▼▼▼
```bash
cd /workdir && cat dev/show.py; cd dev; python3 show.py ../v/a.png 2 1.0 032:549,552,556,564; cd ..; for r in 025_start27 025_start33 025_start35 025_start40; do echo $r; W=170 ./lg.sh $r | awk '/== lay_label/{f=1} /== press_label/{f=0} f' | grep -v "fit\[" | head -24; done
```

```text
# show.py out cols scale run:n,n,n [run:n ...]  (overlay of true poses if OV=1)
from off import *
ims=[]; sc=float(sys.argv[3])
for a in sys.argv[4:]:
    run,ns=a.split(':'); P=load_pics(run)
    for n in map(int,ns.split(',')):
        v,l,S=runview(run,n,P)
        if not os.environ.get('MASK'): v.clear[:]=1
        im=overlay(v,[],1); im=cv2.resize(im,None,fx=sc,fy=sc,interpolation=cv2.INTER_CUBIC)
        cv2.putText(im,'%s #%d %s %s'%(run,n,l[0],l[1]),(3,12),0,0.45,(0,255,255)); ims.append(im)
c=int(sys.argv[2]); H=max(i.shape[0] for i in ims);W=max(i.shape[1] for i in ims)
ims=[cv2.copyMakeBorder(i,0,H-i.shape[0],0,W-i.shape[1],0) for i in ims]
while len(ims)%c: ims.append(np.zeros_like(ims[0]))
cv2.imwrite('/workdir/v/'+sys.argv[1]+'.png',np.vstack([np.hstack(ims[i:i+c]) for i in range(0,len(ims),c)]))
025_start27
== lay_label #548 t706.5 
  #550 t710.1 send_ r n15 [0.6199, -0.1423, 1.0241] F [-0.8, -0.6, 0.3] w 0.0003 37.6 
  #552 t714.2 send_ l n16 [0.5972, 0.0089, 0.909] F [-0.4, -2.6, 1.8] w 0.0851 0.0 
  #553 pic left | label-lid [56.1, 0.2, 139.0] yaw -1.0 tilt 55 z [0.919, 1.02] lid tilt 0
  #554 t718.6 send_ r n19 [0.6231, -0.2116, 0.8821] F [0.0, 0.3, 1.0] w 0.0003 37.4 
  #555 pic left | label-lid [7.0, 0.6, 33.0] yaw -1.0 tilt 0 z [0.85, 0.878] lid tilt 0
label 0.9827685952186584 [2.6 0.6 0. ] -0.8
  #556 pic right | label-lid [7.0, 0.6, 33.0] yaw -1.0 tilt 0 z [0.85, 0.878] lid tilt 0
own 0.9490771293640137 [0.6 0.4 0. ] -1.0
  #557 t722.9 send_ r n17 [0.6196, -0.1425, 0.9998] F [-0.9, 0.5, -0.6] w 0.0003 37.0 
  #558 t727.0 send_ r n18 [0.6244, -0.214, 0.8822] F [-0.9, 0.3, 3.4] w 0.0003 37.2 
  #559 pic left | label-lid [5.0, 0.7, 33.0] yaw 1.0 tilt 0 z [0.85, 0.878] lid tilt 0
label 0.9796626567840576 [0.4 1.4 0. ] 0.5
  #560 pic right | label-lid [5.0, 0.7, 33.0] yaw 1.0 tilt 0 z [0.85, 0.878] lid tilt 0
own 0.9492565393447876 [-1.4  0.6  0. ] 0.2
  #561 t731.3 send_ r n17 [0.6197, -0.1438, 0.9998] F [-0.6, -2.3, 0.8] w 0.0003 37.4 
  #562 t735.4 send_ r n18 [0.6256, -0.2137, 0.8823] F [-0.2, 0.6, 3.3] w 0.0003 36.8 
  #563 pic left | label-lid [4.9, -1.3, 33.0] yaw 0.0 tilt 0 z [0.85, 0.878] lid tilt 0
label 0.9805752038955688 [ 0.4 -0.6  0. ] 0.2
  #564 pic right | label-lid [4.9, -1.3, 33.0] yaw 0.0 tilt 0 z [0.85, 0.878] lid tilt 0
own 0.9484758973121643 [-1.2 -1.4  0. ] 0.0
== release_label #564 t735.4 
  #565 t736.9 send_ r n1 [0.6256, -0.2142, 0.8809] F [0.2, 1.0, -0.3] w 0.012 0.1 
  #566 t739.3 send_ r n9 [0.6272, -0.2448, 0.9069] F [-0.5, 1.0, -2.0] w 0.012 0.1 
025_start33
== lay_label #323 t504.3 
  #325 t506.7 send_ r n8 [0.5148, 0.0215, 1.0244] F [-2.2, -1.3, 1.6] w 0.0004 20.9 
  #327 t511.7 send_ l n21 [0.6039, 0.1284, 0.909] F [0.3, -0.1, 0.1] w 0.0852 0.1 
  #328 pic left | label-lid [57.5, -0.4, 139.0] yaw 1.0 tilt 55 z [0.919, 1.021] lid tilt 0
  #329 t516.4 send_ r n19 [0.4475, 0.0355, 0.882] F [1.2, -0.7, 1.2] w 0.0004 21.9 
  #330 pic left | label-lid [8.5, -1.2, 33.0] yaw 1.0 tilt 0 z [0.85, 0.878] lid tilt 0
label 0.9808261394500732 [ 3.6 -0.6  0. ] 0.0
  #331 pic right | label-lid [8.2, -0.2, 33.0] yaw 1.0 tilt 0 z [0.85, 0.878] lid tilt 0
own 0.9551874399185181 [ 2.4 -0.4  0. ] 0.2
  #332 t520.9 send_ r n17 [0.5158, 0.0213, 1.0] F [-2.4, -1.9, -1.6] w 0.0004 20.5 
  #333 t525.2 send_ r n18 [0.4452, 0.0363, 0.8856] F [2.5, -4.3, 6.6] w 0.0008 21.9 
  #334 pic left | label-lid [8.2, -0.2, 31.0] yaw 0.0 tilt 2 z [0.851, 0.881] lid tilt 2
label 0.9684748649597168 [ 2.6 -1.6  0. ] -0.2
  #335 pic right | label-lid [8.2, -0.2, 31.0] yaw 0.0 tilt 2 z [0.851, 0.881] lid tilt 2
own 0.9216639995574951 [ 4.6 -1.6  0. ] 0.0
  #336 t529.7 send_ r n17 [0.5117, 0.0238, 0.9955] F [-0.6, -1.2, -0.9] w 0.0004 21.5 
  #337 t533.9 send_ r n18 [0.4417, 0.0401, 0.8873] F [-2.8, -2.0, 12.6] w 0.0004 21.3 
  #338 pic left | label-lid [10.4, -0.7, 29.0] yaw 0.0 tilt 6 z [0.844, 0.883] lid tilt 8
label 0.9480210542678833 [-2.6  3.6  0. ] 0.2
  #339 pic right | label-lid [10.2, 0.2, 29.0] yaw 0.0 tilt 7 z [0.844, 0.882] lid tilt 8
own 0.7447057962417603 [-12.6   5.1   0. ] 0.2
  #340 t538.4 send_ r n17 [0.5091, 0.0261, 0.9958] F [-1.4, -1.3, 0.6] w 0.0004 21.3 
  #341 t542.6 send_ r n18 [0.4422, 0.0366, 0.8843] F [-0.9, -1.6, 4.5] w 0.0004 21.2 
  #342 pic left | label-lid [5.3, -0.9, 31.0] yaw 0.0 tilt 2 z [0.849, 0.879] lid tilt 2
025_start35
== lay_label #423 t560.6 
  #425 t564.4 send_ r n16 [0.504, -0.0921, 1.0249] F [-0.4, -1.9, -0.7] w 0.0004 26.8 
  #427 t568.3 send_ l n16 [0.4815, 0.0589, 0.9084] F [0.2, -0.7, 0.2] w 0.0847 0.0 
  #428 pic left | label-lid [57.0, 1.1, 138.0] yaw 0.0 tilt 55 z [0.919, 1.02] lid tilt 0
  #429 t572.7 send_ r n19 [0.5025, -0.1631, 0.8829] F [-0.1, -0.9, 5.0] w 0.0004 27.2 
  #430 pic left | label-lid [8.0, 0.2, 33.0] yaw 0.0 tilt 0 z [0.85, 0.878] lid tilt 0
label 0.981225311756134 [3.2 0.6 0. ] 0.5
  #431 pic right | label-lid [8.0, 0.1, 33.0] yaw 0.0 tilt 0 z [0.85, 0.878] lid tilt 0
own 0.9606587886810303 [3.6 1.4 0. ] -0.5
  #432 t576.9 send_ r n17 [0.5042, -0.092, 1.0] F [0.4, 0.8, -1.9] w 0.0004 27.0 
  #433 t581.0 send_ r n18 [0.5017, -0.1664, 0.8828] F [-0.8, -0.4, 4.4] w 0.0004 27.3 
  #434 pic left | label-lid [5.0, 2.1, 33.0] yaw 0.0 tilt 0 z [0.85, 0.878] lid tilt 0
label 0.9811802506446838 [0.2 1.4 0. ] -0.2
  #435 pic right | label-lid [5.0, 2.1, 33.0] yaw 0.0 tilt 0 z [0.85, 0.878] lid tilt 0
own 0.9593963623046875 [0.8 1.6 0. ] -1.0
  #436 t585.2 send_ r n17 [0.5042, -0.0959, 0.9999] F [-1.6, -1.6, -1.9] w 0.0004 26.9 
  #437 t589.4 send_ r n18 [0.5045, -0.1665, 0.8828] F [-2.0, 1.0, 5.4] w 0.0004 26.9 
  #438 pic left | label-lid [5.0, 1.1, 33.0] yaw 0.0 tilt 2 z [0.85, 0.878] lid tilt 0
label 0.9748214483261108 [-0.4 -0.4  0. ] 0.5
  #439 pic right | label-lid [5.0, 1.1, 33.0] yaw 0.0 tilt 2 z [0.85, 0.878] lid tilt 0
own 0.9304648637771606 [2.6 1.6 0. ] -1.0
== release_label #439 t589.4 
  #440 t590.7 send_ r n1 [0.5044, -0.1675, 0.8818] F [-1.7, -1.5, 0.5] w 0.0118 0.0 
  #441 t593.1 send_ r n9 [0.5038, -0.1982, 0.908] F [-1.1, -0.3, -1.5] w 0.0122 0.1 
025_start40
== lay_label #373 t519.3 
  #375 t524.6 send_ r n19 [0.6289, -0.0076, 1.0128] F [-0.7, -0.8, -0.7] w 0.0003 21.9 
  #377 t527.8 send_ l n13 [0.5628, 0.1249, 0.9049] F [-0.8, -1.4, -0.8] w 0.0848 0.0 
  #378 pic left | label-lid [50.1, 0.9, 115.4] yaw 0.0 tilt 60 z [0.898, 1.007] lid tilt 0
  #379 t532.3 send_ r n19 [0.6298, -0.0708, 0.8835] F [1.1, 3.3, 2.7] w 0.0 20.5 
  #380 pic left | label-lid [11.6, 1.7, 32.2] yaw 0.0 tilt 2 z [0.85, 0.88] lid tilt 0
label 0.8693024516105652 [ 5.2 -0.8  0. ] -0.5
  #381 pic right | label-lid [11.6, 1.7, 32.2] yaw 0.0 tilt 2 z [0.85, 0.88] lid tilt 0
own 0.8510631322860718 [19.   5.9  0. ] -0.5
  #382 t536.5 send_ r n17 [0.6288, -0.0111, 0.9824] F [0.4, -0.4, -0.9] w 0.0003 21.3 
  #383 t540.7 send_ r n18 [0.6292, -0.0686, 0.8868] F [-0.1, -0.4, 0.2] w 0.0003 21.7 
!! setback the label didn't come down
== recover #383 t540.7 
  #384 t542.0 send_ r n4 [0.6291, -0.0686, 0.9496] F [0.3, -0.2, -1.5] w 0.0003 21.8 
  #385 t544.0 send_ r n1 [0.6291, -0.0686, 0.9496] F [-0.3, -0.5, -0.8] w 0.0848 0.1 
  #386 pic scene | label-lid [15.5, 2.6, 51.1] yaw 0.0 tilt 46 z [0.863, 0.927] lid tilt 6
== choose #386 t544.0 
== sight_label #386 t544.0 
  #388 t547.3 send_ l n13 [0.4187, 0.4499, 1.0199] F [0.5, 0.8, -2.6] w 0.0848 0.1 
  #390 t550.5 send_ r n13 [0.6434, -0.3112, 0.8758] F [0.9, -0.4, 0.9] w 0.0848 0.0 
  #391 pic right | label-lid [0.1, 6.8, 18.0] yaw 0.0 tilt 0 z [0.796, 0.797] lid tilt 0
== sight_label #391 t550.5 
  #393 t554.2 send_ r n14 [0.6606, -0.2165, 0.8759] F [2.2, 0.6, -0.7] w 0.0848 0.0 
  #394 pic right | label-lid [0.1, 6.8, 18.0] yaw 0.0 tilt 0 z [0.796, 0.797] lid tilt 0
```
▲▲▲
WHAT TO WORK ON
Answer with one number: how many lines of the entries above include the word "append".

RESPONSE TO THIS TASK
2